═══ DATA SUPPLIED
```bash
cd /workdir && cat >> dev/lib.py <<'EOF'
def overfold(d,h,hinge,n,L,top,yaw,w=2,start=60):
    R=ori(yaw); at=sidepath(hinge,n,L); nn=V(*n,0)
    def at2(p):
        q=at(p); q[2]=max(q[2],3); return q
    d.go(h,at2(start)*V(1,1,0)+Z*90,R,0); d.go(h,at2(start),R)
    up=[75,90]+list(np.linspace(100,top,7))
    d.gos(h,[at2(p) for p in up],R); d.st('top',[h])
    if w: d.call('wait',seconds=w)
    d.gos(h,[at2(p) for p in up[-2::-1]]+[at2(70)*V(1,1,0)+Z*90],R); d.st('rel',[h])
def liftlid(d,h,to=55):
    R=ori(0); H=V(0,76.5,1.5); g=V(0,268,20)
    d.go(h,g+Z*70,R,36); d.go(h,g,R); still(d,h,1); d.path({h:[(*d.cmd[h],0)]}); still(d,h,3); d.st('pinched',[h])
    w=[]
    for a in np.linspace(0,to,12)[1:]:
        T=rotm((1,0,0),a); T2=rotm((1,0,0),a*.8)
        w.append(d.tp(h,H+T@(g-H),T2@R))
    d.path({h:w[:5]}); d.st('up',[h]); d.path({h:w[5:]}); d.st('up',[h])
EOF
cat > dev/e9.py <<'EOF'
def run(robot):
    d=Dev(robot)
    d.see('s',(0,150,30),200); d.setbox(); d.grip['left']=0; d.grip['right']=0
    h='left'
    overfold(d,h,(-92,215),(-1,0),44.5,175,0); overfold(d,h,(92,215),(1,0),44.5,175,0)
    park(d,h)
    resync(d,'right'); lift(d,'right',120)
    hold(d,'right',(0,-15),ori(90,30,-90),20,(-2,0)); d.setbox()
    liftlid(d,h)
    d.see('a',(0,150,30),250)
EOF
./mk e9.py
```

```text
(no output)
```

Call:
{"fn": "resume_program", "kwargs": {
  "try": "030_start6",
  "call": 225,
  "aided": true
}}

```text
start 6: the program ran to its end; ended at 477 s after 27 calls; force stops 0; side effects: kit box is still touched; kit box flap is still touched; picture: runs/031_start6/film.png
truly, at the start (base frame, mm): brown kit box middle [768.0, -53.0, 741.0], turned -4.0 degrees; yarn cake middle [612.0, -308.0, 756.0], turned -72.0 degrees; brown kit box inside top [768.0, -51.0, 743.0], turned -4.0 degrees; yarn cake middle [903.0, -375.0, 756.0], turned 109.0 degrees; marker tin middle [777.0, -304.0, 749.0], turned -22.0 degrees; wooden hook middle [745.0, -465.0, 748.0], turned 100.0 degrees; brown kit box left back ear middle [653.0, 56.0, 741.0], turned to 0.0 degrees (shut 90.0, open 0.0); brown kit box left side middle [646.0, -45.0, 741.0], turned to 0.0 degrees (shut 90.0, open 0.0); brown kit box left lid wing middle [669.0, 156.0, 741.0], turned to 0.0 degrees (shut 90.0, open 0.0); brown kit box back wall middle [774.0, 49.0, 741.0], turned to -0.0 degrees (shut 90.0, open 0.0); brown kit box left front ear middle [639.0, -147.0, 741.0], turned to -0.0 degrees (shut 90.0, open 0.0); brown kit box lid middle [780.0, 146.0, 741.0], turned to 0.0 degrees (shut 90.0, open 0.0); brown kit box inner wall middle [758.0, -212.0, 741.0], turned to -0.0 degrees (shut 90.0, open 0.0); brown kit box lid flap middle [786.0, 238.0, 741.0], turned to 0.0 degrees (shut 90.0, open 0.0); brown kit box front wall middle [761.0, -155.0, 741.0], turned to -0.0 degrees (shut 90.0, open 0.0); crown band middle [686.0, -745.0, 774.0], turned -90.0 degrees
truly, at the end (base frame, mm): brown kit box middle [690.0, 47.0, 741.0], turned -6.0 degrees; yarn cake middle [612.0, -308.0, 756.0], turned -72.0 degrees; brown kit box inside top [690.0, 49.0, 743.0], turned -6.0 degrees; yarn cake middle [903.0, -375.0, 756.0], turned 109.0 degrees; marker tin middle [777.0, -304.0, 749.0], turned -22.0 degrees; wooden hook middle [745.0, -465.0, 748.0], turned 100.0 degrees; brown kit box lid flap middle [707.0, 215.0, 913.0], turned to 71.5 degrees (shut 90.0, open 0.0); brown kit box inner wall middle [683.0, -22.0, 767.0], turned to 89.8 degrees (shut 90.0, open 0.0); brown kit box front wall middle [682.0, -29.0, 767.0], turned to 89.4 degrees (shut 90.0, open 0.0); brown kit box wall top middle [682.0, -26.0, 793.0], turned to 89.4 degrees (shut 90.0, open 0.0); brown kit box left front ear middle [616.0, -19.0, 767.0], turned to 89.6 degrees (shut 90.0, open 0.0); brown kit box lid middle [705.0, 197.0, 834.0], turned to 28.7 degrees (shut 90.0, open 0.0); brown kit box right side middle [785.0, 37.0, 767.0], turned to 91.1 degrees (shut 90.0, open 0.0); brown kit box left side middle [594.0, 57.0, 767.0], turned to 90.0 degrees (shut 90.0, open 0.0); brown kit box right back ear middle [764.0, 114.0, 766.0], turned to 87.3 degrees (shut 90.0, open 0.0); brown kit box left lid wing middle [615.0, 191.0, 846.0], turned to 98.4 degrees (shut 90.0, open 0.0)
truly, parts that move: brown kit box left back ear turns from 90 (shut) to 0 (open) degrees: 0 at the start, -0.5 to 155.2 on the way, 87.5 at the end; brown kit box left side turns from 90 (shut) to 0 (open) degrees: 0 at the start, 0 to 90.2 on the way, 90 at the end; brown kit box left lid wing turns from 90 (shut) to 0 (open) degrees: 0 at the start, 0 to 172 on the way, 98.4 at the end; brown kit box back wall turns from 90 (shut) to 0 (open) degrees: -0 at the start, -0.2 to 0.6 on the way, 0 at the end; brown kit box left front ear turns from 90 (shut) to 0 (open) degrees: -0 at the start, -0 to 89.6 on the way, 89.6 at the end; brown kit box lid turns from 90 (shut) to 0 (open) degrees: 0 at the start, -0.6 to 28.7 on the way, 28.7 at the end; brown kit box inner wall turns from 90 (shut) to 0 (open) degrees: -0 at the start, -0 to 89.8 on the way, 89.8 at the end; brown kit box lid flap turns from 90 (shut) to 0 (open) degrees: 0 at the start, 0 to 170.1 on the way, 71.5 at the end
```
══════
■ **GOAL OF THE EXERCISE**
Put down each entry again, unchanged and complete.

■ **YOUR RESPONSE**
```bash
cd /workdir && cat >> dev/lib.py <<'EOF'
def overfold(d,h,hinge,n,L,top,yaw,w=2,start=60):
    R=ori(yaw); at=sidepath(hinge,n,L); nn=V(*n,0)
    def at2(p):
        q=at(p); q[2]=max(q[2],3); return q
    d.go(h,at2(start)*V(1,1,0)+Z*90,R,0); d.go(h,at2(start),R)
    up=[75,90]+list(np.linspace(100,top,7))
    d.gos(h,[at2(p) for p in up],R); d.st('top',[h])
    if w: d.call('wait',seconds=w)
    d.gos(h,[at2(p) for p in up[-2::-1]]+[at2(70)*V(1,1,0)+Z*90],R); d.st('rel',[h])
def liftlid(d,h,to=55):
    R=ori(0); H=V(0,76.5,1.5); g=V(0,268,20)
    d.go(h,g+Z*70,R,36); d.go(h,g,R); still(d,h,1); d.path({h:[(*d.cmd[h],0)]}); still(d,h,3); d.st('pinched',[h])
    w=[]
    for a in np.linspace(0,to,12)[1:]:
        T=rotm((1,0,0),a); T2=rotm((1,0,0),a*.8)
        w.append(d.tp(h,H+T@(g-H),T2@R))
    d.path({h:w[:5]}); d.st('up',[h]); d.path({h:w[5:]}); d.st('up',[h])
EOF
cat > dev/e9.py <<'EOF'
def run(robot):
    d=Dev(robot)
    d.see('s',(0,150,30),200); d.setbox(); d.grip['left']=0; d.grip['right']=0
    h='left'
    overfold(d,h,(-92,215),(-1,0),44.5,175,0); overfold(d,h,(92,215),(1,0),44.5,175,0)
    park(d,h)
    resync(d,'right'); lift(d,'right',120)
    hold(d,'right',(0,-15),ori(90,30,-90),20,(-2,0)); d.setbox()
    liftlid(d,h)
    d.see('a',(0,150,30),250)
EOF
./mk e9.py
```

```text
(no output)
```

Call:
{"fn": "resume_program", "kwargs": {
  "try": "030_start6",
  "call": 225,
  "aided": true
}}

```text
start 6: the program ran to its end; ended at 477 s after 27 calls; force stops 0; side effects: kit box is still touched; kit box flap is still touched; picture: runs/031_start6/film.png
truly, at the start (base frame, mm): brown kit box middle [768.0, -53.0, 741.0], turned -4.0 degrees; yarn cake middle [612.0, -308.0, 756.0], turned -72.0 degrees; brown kit box inside top [768.0, -51.0, 743.0], turned -4.0 degrees; yarn cake middle [903.0, -375.0, 756.0], turned 109.0 degrees; marker tin middle [777.0, -304.0, 749.0], turned -22.0 degrees; wooden hook middle [745.0, -465.0, 748.0], turned 100.0 degrees; brown kit box left back ear middle [653.0, 56.0, 741.0], turned to 0.0 degrees (shut 90.0, open 0.0); brown kit box left side middle [646.0, -45.0, 741.0], turned to 0.0 degrees (shut 90.0, open 0.0); brown kit box left lid wing middle [669.0, 156.0, 741.0], turned to 0.0 degrees (shut 90.0, open 0.0); brown kit box back wall middle [774.0, 49.0, 741.0], turned to -0.0 degrees (shut 90.0, open 0.0); brown kit box left front ear middle [639.0, -147.0, 741.0], turned to -0.0 degrees (shut 90.0, open 0.0); brown kit box lid middle [780.0, 146.0, 741.0], turned to 0.0 degrees (shut 90.0, open 0.0); brown kit box inner wall middle [758.0, -212.0, 741.0], turned to -0.0 degrees (shut 90.0, open 0.0); brown kit box lid flap middle [786.0, 238.0, 741.0], turned to 0.0 degrees (shut 90.0, open 0.0); brown kit box front wall middle [761.0, -155.0, 741.0], turned to -0.0 degrees (shut 90.0, open 0.0); crown band middle [686.0, -745.0, 774.0], turned -90.0 degrees
truly, at the end (base frame, mm): brown kit box middle [690.0, 47.0, 741.0], turned -6.0 degrees; yarn cake middle [612.0, -308.0, 756.0], turned -72.0 degrees; brown kit box inside top [690.0, 49.0, 743.0], turned -6.0 degrees; yarn cake middle [903.0, -375.0, 756.0], turned 109.0 degrees; marker tin middle [777.0, -304.0, 749.0], turned -22.0 degrees; wooden hook middle [745.0, -465.0, 748.0], turned 100.0 degrees; brown kit box lid flap middle [707.0, 215.0, 913.0], turned to 71.5 degrees (shut 90.0, open 0.0); brown kit box inner wall middle [683.0, -22.0, 767.0], turned to 89.8 degrees (shut 90.0, open 0.0); brown kit box front wall middle [682.0, -29.0, 767.0], turned to 89.4 degrees (shut 90.0, open 0.0); brown kit box wall top middle [682.0, -26.0, 793.0], turned to 89.4 degrees (shut 90.0, open 0.0); brown kit box left front ear middle [616.0, -19.0, 767.0], turned to 89.6 degrees (shut 90.0, open 0.0); brown kit box lid middle [705.0, 197.0, 834.0], turned to 28.7 degrees (shut 90.0, open 0.0); brown kit box right side middle [785.0, 37.0, 767.0], turned to 91.1 degrees (shut 90.0, open 0.0); brown kit box left side middle [594.0, 57.0, 767.0], turned to 90.0 degrees (shut 90.0, open 0.0); brown kit box right back ear middle [764.0, 114.0, 766.0], turned to 87.3 degrees (shut 90.0, open 0.0); brown kit box left lid wing middle [615.0, 191.0, 846.0], turned to 98.4 degrees (shut 90.0, open 0.0)
truly, parts that move: brown kit box left back ear turns from 90 (shut) to 0 (open) degrees: 0 at the start, -0.5 to 155.2 on the way, 87.5 at the end; brown kit box left side turns from 90 (shut) to 0 (open) degrees: 0 at the start, 0 to 90.2 on the way, 90 at the end; brown kit box left lid wing turns from 90 (shut) to 0 (open) degrees: 0 at the start, 0 to 172 on the way, 98.4 at the end; brown kit box back wall turns from 90 (shut) to 0 (open) degrees: -0 at the start, -0.2 to 0.6 on the way, 0 at the end; brown kit box left front ear turns from 90 (shut) to 0 (open) degrees: -0 at the start, -0 to 89.6 on the way, 89.6 at the end; brown kit box lid turns from 90 (shut) to 0 (open) degrees: 0 at the start, -0.6 to 28.7 on the way, 28.7 at the end; brown kit box inner wall turns from 90 (shut) to 0 (open) degrees: -0 at the start, -0 to 89.8 on the way, 89.8 at the end; brown kit box lid flap turns from 90 (shut) to 0 (open) degrees: 0 at the start, 0 to 170.1 on the way, 71.5 at the end
```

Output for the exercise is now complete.